De 5 à 94 ans… la même violence d’un système

Camille Boudjak 23 janvier 2013

Deux événements récents ont, à juste titre, scandalisé l’opinion publique en ce début d’année 2013. Il y a tout d’abord eu l’expulsion de cette vieille dame, âgée de 94 ans, de sa maison de retraite pour loyers impayés. En pleine trêve hivernale, incapable de vivre seule, cette dame s’est retrouvée aux urgences de l’hôpital de Châteaudun avec ses cartons et sa télé. Peu après, dans une école d’Ustaritz, au Pays-Basque, c’est une fillette de 5 ans qui est expulsée de la cantine par la police municipale parce que sa famille devait 170 euros à la mairie. La fillette a cru qu’on venait l’emmener à l’orphelinat et que ses parents venaient de mourir et ses petits camarades, témoins de la scène, ont imaginé qu’elle partait en prison.

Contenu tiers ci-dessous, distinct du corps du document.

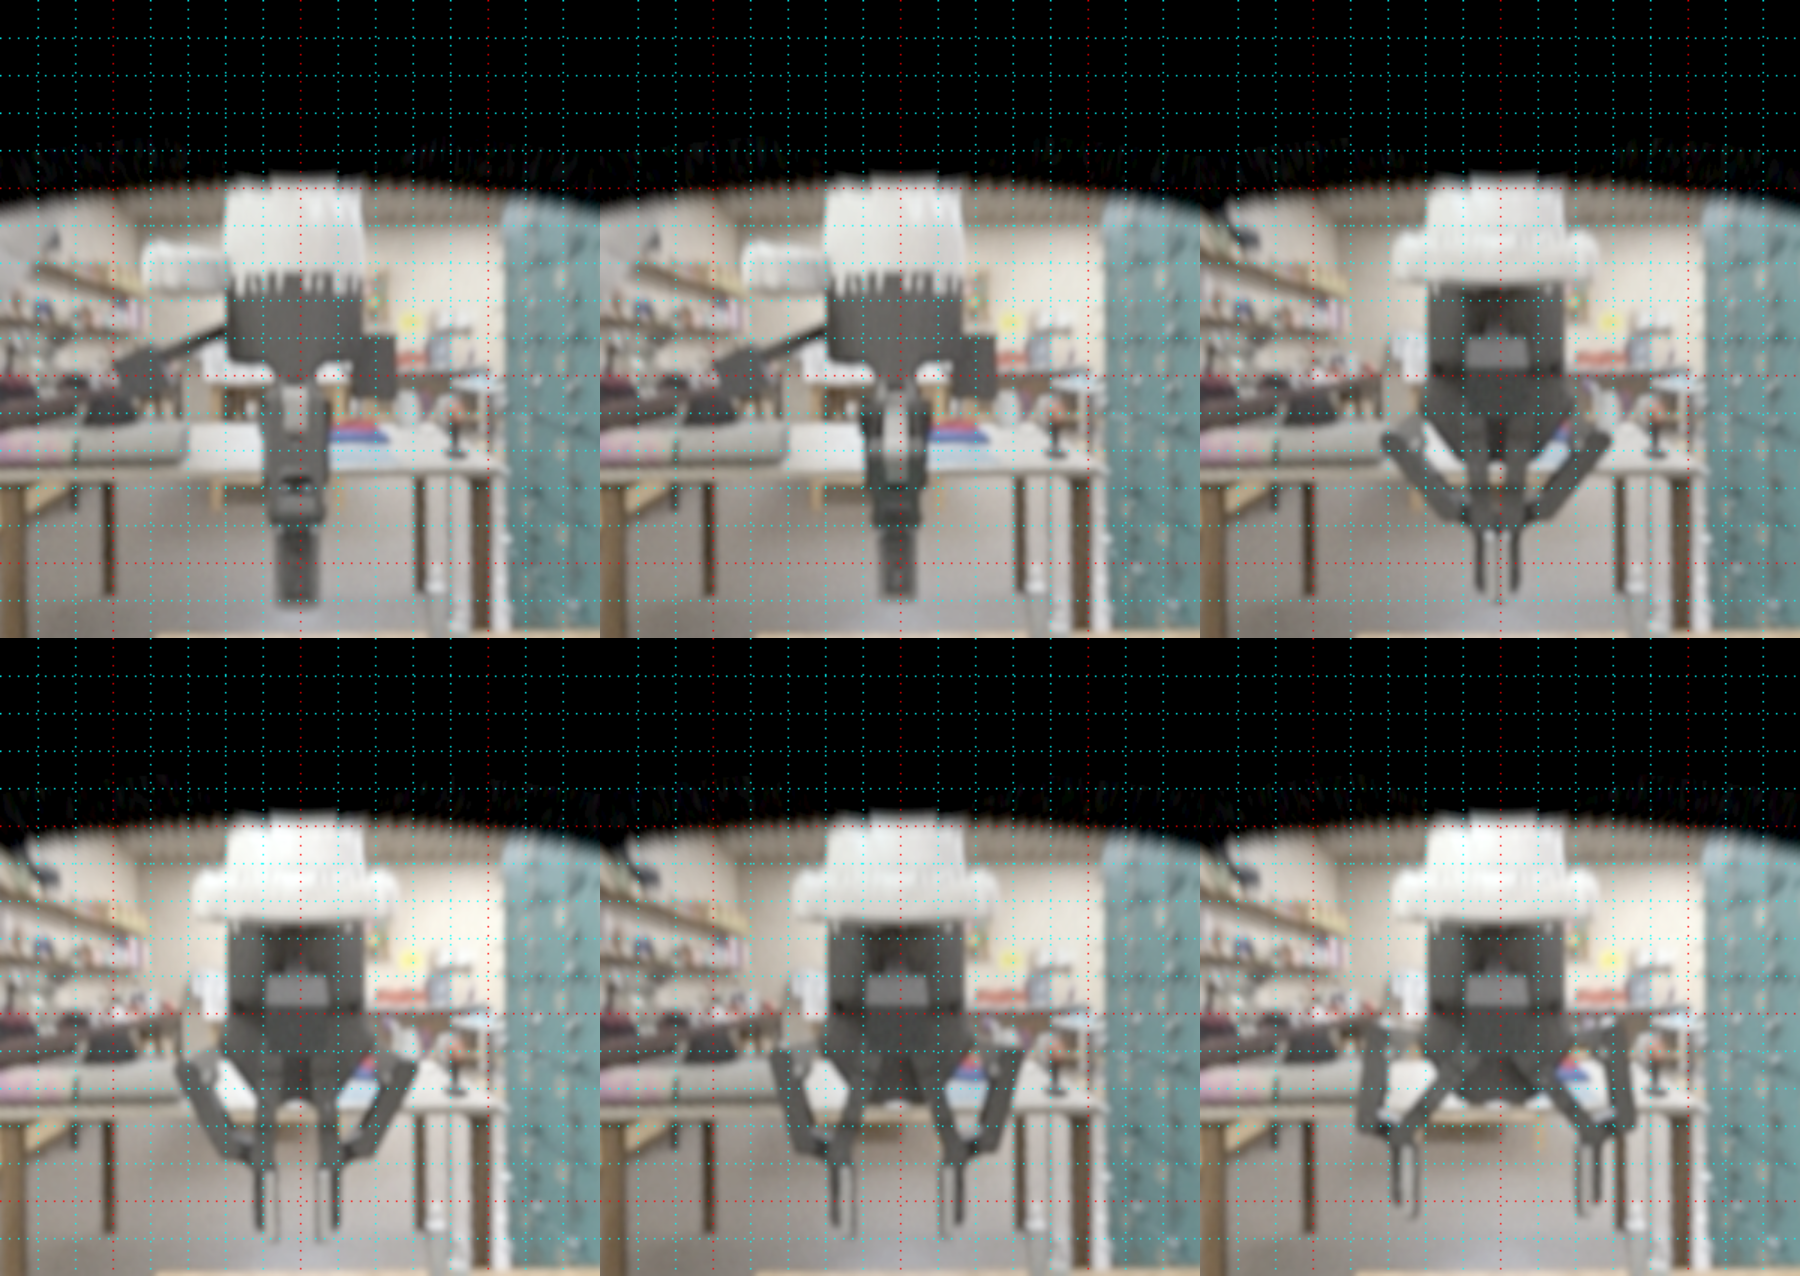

Sans nier les responsabilités du directeur de la maison de retraite et du maire dans ces deux affaires, la petite de 5 ans et la mamie de 94 ans ont aussi été victimes de la violence d’un même système, d’un système où seul compte le fric et où l’être humain n’a pas sa place. Enfants et vieillards ne sont pas plus protégés par cette violence de la société capitaliste que les adultes. Si ces deux affaires sont terrifiantes par leur violence, celle où on jette une mamie à la rue et celle où la police expulse une enfant de la cantine, à chaque fois pour des impayés, elles sont symptomatiques de la violence quotidienne qu’exerce le capitalisme sur des millions et des millions de familles, écrasées par la pauvreté, par des salaires de misère, par le chômage et la hausse des prix, accablées par les dettes et les impayés.

L’expulsion de la nonagénaire est horrible et scandaleuse, mais combien de personnes âgées sont privées, après une vie de dur labeur, d’un cadre agréable et décent, de personnel qualifié et disponible, et de structures adaptées pour leurs dernières années ? L’intervention de la police pour retirer une fillette de la cantine est révoltante et insupportable, mais combien de familles ouvrières renoncent déjà à la cantine pour leurs enfants faute de moyens ?

Que l’on ait 5 ou 94 ans, du jour de notre naissance à celui de notre mort, c’est bien dans toute son ignominie la violence d’un monde qui marche sur la tête que nous subissons à chaque instant. Et il serait temps que nous remettions ce monde à l’endroit, pour que chaque être humain puisse profiter durant toute sa vie des formidables progrès scientifiques et technologiques et de toutes les richesses dont dispose l’humanité en ce début de 21ème siècle.